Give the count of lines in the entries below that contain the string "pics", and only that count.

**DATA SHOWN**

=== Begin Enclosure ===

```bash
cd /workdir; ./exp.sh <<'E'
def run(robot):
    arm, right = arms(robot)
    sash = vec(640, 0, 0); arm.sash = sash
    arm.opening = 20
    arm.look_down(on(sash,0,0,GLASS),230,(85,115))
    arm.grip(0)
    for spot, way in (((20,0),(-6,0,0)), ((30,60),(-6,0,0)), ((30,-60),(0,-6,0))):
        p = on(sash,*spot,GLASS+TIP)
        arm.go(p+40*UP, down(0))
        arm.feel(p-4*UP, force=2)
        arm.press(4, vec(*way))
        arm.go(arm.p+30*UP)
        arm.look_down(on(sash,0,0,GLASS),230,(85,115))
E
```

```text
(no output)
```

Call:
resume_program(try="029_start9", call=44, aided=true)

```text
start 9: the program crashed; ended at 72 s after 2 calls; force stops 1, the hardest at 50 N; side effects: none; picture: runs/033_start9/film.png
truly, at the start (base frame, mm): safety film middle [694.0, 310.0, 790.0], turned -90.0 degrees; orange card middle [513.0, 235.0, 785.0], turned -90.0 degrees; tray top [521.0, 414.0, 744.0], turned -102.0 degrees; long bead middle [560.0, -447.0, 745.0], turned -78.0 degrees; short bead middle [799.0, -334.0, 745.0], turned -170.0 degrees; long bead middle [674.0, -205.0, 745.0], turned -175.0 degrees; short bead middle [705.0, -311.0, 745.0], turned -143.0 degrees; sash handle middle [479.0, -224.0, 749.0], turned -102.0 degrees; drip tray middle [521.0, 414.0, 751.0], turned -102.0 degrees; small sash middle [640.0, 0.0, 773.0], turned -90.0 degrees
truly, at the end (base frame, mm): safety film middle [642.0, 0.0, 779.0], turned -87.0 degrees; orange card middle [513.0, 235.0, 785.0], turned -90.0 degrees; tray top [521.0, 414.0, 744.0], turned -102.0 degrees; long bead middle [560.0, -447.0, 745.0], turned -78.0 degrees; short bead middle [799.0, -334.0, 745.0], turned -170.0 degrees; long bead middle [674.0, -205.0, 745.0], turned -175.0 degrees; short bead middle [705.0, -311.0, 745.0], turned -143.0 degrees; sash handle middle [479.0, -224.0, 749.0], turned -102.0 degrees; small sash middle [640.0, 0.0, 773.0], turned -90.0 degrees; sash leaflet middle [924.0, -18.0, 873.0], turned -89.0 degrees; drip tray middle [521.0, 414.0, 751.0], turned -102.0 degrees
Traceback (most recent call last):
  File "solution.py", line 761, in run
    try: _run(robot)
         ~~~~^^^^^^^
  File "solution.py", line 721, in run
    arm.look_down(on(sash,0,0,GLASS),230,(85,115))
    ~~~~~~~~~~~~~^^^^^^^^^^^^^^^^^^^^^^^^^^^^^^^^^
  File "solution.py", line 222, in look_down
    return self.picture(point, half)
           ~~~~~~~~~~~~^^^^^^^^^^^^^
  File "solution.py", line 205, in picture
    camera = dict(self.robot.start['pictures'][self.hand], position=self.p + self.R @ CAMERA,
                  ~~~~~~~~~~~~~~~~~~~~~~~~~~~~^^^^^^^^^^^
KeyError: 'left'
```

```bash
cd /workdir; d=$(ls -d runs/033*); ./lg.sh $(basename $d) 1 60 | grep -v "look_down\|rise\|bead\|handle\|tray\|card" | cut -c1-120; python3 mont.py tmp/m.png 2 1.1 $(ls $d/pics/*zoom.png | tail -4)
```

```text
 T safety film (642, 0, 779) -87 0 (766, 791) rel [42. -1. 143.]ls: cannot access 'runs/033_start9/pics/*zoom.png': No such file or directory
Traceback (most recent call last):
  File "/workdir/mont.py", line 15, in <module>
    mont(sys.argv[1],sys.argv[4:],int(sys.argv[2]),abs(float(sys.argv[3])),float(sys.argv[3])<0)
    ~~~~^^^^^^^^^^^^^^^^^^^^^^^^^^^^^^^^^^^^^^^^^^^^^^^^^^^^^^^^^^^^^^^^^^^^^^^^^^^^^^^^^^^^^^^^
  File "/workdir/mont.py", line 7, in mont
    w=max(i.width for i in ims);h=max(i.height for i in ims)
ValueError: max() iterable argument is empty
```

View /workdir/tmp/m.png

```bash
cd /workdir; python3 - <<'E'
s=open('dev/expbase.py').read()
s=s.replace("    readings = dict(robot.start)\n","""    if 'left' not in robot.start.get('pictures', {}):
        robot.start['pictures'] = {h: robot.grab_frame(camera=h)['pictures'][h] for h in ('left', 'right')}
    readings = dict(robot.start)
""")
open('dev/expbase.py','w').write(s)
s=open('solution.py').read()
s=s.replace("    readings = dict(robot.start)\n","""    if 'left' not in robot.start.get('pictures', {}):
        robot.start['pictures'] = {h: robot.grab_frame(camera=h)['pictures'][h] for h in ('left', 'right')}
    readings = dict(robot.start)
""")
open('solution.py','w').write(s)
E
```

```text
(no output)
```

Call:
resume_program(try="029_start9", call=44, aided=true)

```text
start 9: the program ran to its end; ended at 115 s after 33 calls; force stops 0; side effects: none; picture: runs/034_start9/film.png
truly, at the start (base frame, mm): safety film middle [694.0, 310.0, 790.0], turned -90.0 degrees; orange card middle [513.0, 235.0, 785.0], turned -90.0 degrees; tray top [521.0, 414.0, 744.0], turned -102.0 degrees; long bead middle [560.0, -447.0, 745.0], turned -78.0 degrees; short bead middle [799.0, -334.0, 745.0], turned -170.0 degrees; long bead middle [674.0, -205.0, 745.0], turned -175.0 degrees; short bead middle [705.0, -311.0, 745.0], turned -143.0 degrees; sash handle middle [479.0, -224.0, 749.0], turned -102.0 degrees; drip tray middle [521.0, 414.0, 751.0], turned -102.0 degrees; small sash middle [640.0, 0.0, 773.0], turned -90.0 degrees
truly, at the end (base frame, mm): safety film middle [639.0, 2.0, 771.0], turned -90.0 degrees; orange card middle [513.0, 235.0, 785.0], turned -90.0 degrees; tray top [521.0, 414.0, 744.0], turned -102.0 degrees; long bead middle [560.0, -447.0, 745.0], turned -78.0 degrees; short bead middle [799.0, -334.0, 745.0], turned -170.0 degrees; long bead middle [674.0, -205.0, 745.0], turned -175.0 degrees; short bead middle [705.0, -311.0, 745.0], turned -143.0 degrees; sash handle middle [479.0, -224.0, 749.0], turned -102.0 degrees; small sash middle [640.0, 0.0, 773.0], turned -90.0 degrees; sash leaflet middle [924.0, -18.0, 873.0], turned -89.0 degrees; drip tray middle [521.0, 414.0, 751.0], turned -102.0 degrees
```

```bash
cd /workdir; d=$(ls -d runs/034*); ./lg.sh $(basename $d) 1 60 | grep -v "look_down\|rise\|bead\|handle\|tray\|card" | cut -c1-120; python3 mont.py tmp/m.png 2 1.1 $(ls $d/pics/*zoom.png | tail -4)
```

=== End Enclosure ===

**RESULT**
3